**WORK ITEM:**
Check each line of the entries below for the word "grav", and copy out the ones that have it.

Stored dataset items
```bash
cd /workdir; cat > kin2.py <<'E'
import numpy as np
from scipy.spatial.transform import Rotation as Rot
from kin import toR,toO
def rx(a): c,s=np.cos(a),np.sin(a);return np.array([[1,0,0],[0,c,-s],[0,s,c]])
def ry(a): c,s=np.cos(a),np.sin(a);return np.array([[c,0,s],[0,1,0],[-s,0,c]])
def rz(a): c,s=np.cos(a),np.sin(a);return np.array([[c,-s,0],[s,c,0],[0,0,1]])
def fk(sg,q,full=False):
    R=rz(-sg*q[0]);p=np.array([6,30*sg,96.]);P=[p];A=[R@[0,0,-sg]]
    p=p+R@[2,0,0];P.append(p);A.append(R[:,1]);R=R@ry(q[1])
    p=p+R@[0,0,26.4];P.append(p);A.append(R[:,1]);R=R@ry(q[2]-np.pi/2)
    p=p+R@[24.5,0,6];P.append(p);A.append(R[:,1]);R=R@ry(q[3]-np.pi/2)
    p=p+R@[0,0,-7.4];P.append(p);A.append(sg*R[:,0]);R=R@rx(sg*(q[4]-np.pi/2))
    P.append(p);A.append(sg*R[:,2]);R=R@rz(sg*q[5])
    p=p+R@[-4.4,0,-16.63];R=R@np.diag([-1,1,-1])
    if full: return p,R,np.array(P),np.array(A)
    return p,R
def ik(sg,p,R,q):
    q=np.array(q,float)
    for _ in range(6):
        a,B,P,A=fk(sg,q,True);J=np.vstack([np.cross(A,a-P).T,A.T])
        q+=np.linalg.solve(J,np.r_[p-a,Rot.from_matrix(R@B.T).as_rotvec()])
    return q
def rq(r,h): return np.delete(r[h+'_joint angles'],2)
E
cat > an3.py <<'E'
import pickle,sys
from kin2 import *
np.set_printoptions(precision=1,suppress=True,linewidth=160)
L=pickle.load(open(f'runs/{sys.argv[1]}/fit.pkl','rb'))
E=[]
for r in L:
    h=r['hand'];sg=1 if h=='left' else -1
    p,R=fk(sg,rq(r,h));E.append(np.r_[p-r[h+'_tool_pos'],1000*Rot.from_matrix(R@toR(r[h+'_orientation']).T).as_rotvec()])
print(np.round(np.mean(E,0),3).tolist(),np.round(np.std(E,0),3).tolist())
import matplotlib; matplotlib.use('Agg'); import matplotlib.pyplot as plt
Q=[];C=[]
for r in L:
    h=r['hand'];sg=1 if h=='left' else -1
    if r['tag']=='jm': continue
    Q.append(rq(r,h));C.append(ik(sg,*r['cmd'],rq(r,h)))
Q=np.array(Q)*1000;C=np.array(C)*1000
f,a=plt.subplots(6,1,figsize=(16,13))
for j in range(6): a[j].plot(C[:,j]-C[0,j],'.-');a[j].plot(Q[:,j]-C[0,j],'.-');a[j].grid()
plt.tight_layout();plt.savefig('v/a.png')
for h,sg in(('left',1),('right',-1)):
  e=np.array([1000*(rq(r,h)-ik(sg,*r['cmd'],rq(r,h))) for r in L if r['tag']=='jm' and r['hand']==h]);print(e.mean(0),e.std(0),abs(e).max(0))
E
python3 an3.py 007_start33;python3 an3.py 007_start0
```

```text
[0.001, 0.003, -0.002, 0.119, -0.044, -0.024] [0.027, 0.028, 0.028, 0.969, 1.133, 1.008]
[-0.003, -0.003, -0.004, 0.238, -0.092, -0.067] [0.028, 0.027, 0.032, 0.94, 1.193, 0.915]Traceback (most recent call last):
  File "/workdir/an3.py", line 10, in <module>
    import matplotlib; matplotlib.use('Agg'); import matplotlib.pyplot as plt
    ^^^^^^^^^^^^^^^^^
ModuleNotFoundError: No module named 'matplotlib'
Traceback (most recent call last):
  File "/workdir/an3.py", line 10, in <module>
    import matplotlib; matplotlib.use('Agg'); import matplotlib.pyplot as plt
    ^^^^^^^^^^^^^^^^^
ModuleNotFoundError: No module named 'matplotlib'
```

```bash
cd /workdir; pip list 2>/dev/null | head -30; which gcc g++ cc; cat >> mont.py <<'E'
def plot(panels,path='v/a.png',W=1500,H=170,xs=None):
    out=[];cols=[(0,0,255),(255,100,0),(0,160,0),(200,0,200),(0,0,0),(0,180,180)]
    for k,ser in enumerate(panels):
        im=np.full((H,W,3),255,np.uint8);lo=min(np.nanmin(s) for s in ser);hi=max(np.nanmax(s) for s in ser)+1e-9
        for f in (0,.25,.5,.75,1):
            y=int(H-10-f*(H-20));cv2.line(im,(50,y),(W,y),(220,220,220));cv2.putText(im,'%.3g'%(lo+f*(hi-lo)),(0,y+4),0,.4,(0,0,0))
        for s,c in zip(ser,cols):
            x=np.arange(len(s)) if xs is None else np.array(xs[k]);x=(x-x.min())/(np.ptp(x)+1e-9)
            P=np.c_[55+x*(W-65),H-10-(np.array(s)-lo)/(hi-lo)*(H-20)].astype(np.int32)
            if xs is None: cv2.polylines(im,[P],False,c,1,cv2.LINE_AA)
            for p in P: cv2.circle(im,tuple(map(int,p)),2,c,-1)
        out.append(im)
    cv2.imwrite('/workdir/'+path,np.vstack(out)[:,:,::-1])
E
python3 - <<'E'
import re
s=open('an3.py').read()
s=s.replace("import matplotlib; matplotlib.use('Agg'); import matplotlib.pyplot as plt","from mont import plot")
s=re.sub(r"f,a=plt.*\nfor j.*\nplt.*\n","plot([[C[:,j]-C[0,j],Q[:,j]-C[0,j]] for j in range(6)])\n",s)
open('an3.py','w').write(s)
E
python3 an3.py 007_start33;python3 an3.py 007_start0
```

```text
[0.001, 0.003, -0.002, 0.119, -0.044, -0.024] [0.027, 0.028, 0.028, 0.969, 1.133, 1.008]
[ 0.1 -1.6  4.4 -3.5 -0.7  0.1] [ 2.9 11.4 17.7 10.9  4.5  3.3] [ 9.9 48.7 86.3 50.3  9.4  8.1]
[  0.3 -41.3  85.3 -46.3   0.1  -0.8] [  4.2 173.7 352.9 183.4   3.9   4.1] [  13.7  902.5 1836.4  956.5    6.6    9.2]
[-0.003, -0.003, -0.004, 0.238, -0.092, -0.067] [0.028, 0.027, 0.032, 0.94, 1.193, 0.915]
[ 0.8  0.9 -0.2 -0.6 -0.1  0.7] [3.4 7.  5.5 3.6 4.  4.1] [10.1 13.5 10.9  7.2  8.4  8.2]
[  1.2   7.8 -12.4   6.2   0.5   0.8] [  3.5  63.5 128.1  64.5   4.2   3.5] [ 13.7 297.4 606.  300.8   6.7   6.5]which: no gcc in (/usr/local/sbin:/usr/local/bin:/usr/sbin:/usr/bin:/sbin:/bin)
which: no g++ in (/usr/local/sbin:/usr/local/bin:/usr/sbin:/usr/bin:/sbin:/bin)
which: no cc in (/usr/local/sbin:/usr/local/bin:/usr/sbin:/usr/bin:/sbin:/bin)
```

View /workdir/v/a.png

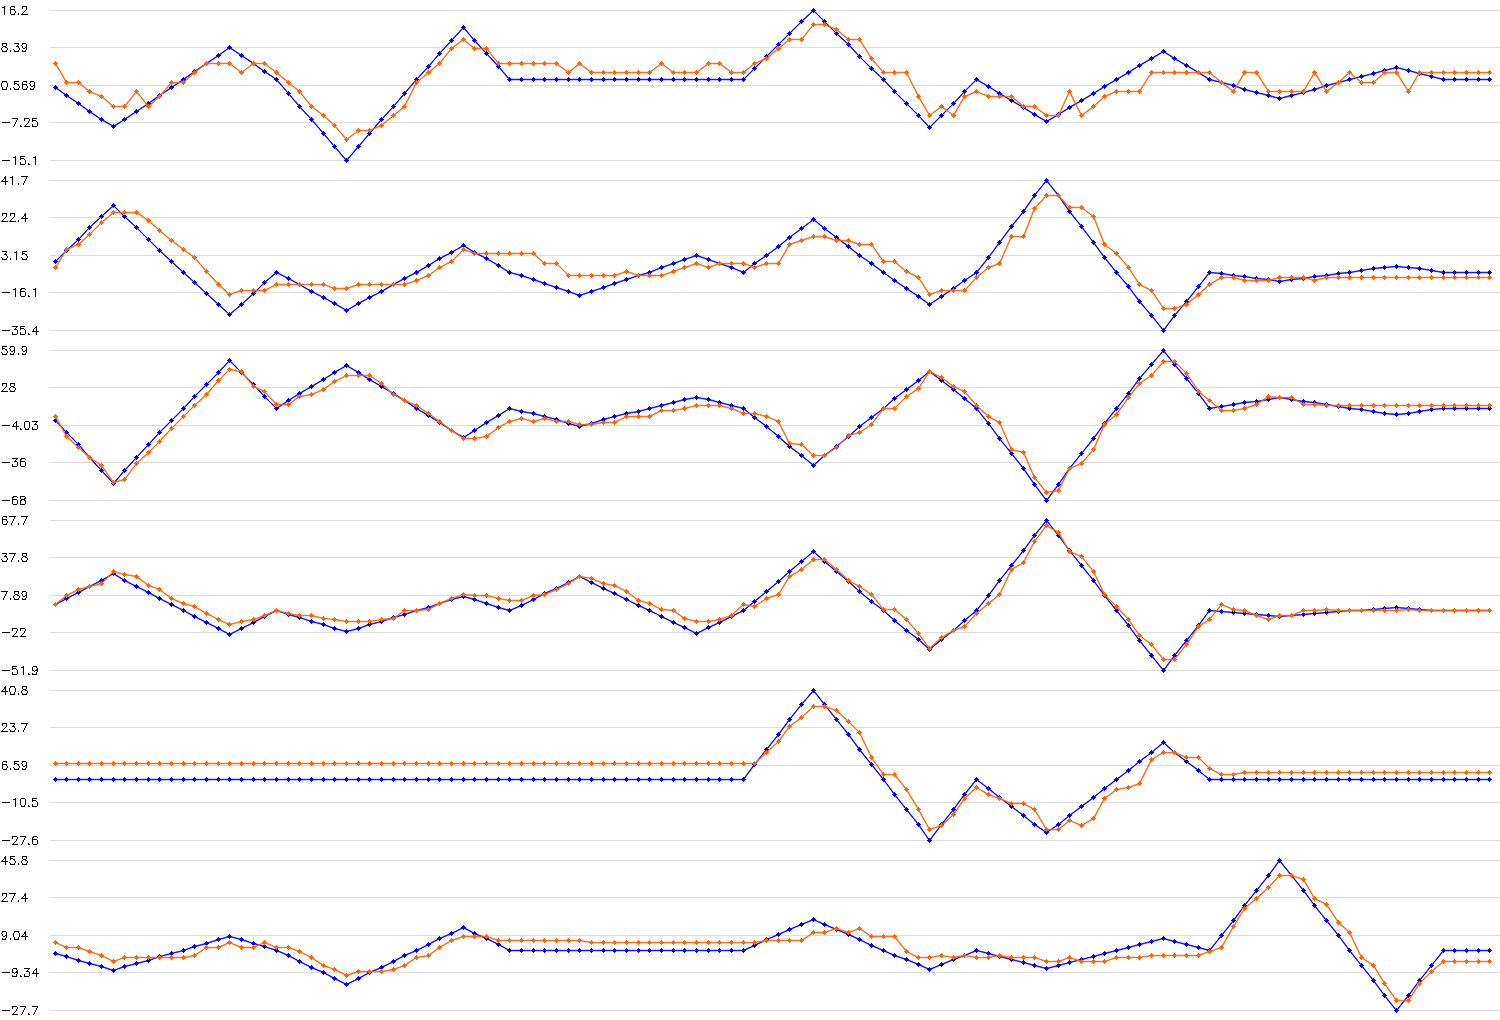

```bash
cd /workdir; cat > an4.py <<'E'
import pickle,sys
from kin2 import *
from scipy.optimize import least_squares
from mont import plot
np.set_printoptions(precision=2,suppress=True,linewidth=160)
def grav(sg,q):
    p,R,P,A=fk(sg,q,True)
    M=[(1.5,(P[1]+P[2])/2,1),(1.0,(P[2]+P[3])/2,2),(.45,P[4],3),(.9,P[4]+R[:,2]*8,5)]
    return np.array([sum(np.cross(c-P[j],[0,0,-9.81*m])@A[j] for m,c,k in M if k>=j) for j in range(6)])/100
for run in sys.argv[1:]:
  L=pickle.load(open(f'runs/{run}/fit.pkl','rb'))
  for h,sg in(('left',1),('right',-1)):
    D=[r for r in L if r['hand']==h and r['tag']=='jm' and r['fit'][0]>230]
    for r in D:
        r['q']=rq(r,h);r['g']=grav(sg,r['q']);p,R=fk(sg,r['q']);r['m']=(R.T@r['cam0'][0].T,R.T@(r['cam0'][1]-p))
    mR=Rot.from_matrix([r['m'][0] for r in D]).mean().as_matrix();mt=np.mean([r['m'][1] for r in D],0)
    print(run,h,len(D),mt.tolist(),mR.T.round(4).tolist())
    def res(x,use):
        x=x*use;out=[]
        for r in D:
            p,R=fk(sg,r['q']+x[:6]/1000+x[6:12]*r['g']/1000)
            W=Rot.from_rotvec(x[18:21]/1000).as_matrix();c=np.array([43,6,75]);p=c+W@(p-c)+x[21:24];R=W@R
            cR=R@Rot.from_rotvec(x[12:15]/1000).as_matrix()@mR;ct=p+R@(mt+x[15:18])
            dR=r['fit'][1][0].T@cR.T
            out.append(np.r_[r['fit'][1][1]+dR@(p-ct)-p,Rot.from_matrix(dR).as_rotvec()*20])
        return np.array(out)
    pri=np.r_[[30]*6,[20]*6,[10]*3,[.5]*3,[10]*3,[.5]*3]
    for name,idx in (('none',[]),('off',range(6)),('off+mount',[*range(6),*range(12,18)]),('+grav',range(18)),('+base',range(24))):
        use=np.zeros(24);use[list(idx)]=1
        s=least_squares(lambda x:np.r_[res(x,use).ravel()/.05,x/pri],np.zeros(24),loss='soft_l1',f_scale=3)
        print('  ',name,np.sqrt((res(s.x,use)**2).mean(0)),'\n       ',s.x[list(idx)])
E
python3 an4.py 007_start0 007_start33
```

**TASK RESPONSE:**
def grav(sg,q):
        r['q']=rq(r,h);r['g']=grav(sg,r['q']);p,R=fk(sg,r['q']);r['m']=(R.T@r['cam0'][0].T,R.T@(r['cam0'][1]-p))
    for name,idx in (('none',[]),('off',range(6)),('off+mount',[*range(6),*range(12,18)]),('+grav',range(18)),('+base',range(24))):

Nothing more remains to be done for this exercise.